Sono 61 i centri siciliani in cui domenica 4 e lunedì 5 ottobre i cittadini saranno chiamati alle urne per il rinnovo delle amministrazioni comunali. Di questi, soltanto 16 con il sistema proporzionale e 45 con quello maggioritario, per una popolazione complessiva di 738.406 cittadini. Gli unici capoluoghi di provincia al voto sono Agrigento ed Enna. L’eventuale turno di ballottaggio si svolgerà domenica 18 e lunedì 19 ottobre, con gli stessi orari. In entrambi i casi, lo scrutinio inizierà subito dopo la chiusura dei seggi. In considerazione dell’emergenza epidemiologica da Covid 19, l’elettore dovrà recarsi necessariamente al seggio elettorale munito di apposita mascherina protettiva. Si vota domenica (dalle 7 alle 22) e lunedì (dalle 7 alle 14). Ad Agrigento la sfida è tra il sindaco uscente Lillo Firetto, sostenuto da 7 liste di centrosinistra, e altri cinque candidati.

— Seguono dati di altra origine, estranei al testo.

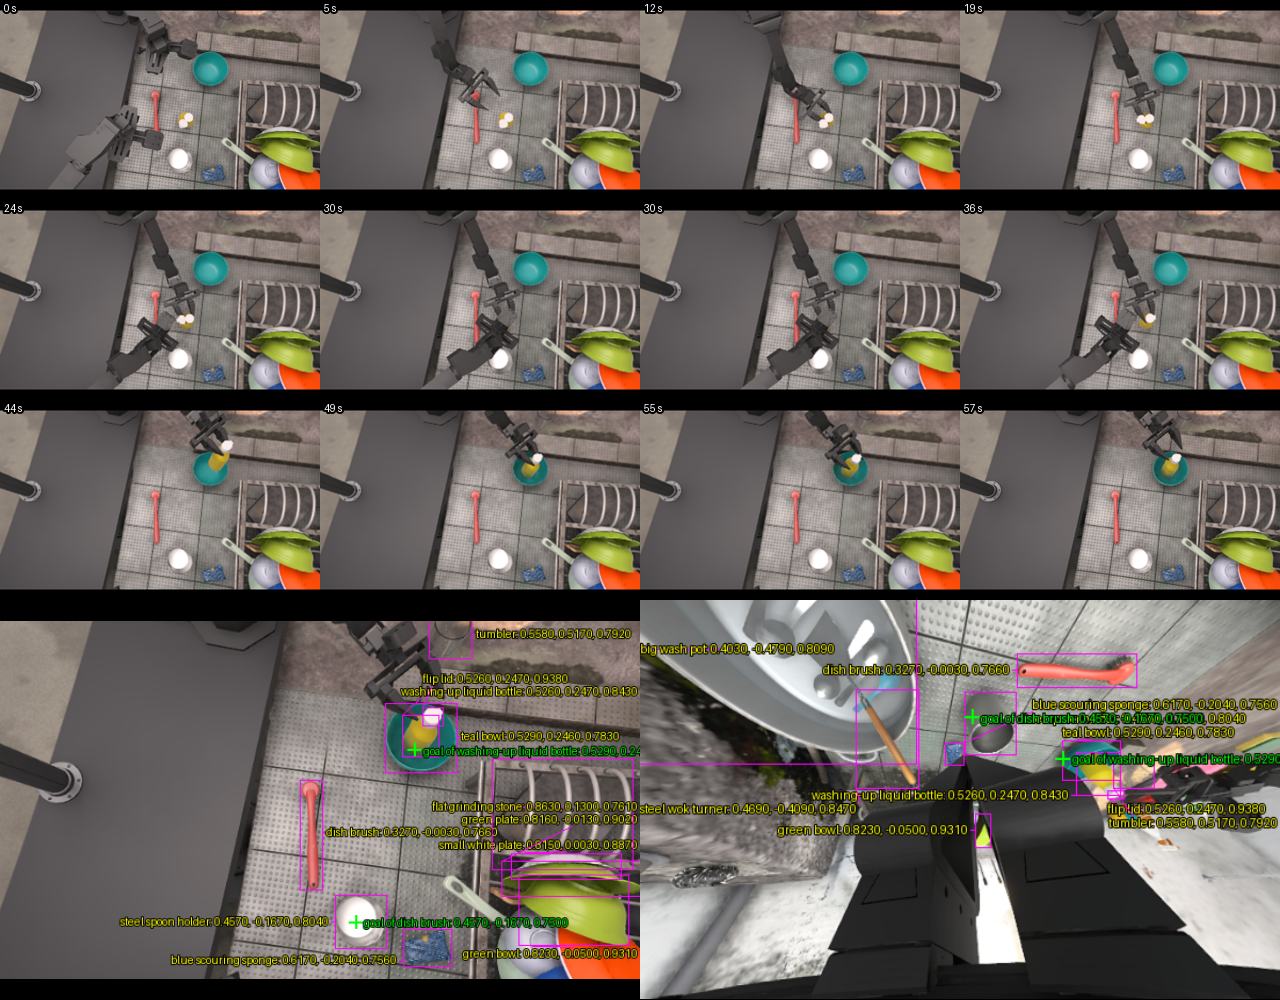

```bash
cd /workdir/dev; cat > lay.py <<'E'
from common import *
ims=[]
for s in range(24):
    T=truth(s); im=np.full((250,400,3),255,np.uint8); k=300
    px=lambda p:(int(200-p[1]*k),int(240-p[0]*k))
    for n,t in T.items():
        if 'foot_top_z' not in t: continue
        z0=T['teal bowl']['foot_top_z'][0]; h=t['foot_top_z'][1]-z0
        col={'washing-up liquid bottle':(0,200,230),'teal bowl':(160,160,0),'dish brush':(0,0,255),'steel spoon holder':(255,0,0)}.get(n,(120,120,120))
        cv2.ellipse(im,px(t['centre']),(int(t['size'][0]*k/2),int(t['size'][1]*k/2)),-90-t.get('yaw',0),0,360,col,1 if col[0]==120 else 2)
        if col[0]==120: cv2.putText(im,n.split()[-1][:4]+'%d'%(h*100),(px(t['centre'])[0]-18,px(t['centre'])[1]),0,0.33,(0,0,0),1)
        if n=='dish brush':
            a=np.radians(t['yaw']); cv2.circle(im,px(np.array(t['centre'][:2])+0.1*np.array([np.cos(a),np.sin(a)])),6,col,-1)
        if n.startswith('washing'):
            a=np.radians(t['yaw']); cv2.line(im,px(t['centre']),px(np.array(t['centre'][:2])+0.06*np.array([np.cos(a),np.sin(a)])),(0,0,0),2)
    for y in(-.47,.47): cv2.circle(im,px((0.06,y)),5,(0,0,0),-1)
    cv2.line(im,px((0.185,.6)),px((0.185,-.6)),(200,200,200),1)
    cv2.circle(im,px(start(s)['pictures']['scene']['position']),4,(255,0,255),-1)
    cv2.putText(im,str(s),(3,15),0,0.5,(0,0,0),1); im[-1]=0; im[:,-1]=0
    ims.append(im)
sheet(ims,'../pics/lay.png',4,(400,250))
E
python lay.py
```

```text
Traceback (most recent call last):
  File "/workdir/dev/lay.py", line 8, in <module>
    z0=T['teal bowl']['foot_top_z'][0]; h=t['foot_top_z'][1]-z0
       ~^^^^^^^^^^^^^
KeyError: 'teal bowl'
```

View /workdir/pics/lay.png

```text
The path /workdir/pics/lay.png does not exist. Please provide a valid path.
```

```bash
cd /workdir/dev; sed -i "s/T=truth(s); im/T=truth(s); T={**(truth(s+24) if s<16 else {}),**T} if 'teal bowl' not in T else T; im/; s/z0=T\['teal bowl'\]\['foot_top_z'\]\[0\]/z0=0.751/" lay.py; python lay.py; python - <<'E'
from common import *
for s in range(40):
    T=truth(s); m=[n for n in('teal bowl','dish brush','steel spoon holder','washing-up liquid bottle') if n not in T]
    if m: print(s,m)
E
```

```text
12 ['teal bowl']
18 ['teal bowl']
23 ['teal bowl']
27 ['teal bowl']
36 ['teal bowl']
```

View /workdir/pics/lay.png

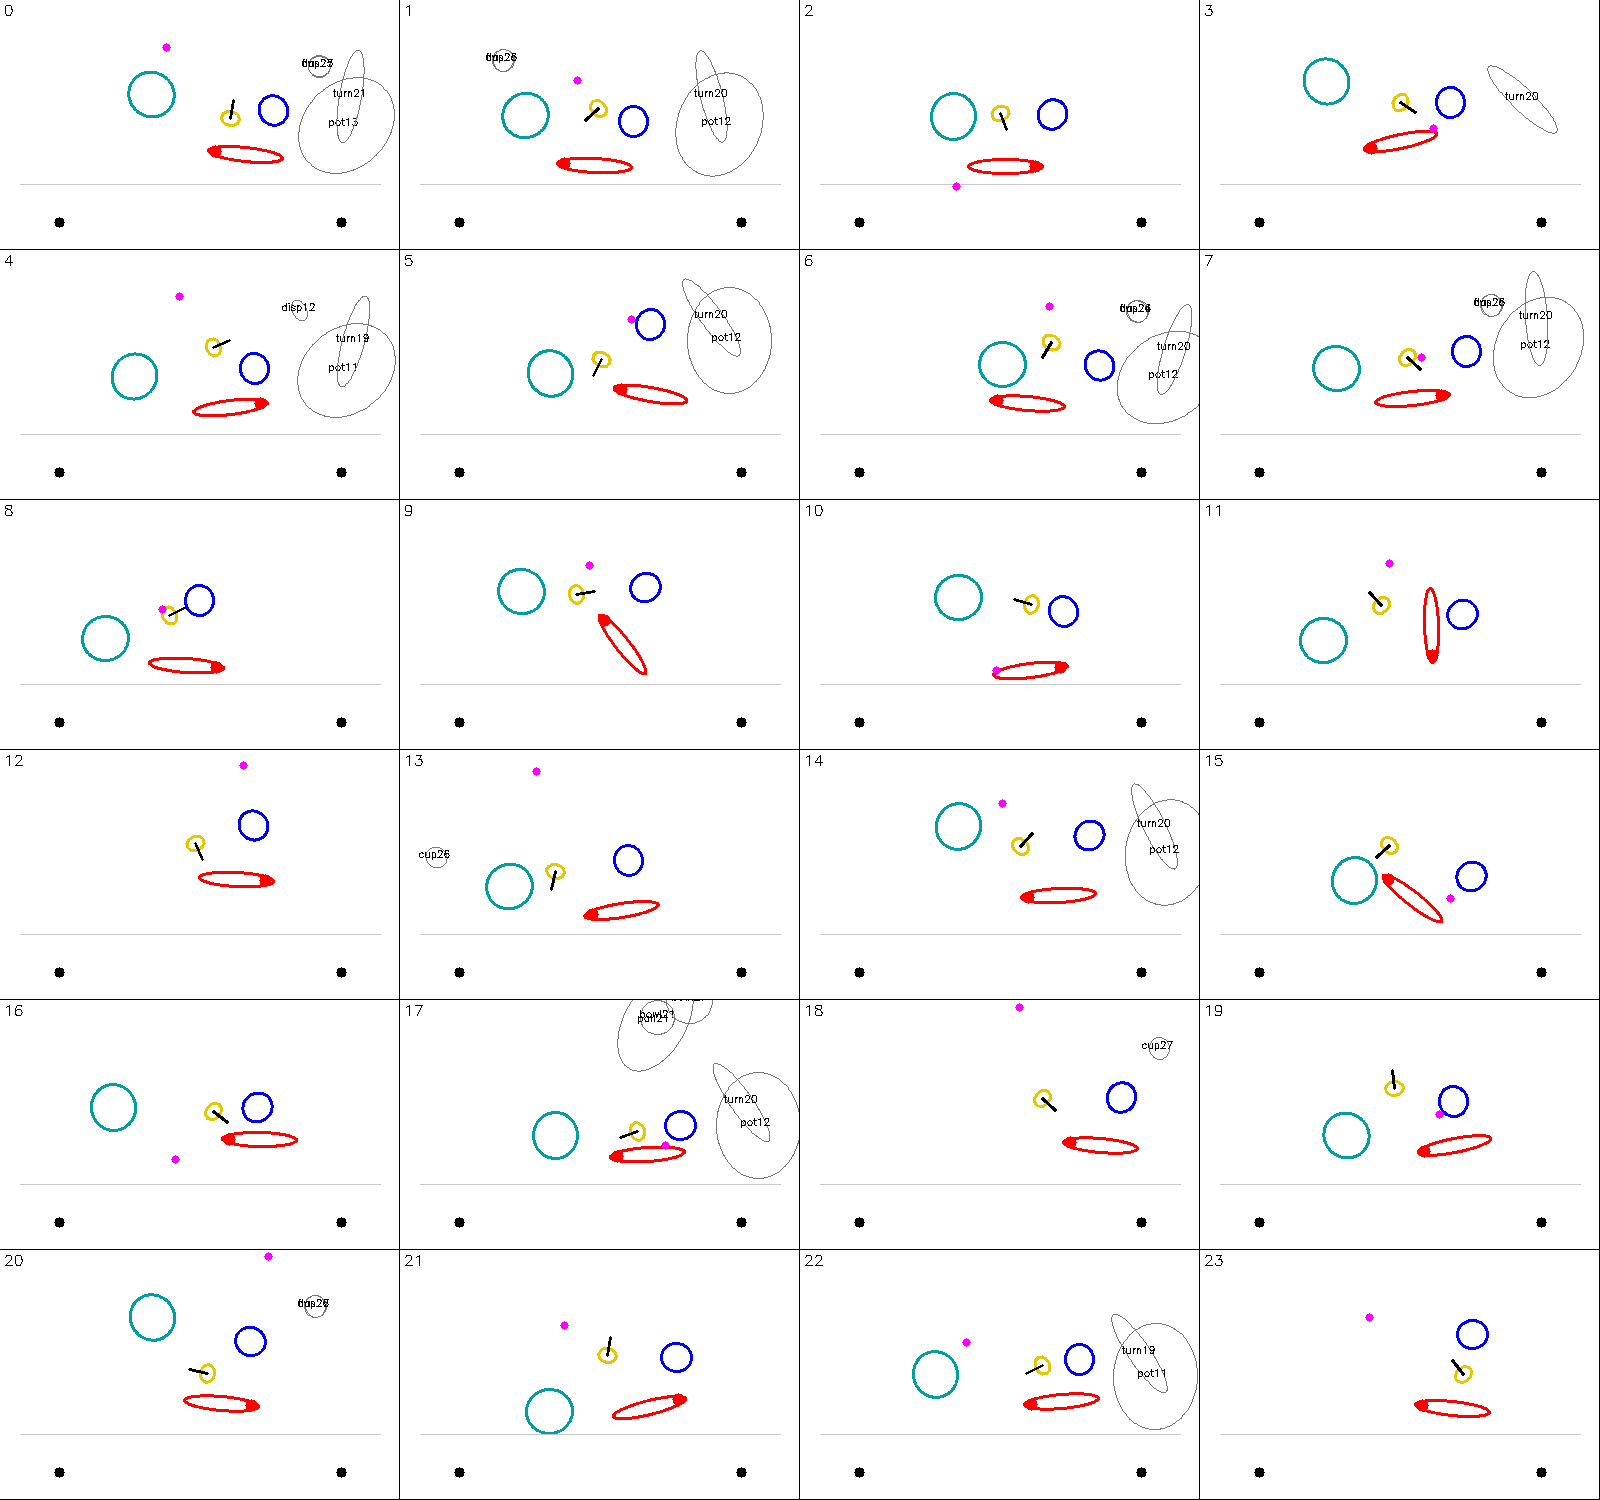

Tra loro l’ex sindaco di centrodestra Marco Zambuto in corsa con Udc, FI e #Diventeràbellissima, movimento che fa capo al presidente della Regione Siciliana Nello Musumeci. Lega e FdI sostengono Daniela Catalano, mentre l’ex assessore di Firetto, Francesco Miccichè, è sostenuto da diverse liste civiche trasversali. Nella città di Pirandello si candida da solo il Movimento 5 Stelle, con la consigliera comunale uscente Marcella Carlisi, mentre la sinistra candida Angela Galvano, sostenuta dal presidente dell’Antimafia siciliana Claudio Fava. Più travagliata la vigilia del voto ad Enna, dove due inchieste giudiziarie (sui concorsi all’Azienda sanitaria e al Comune) scuotono la campagna elettorale. A ritentare l’elezione è l’uscente Maurizio Dipietro sostenuto da liste civiche; il candidato del Pd Dario Cardaci, con un passato nel centrodestra; Cinzia Amato del Movimento 5 Stelle; Giuseppe Savoca della Lega e Maurizio Bruno di Cives. Altri grossi centri chiamati al rinnovo delle amministrazioni comunali sono Marsala, Barcellona Pozzo di Gotto, Ispica e Termini Imerese dove Pd e M5S hanno trovato l’intesa sulla candidatura di Maria Terranova. In provincia di Trapani, a Campobello di Mazara, è infine l’ex pm Antonio Ingroia a puntare alla poltrona di sindaco. (askanews)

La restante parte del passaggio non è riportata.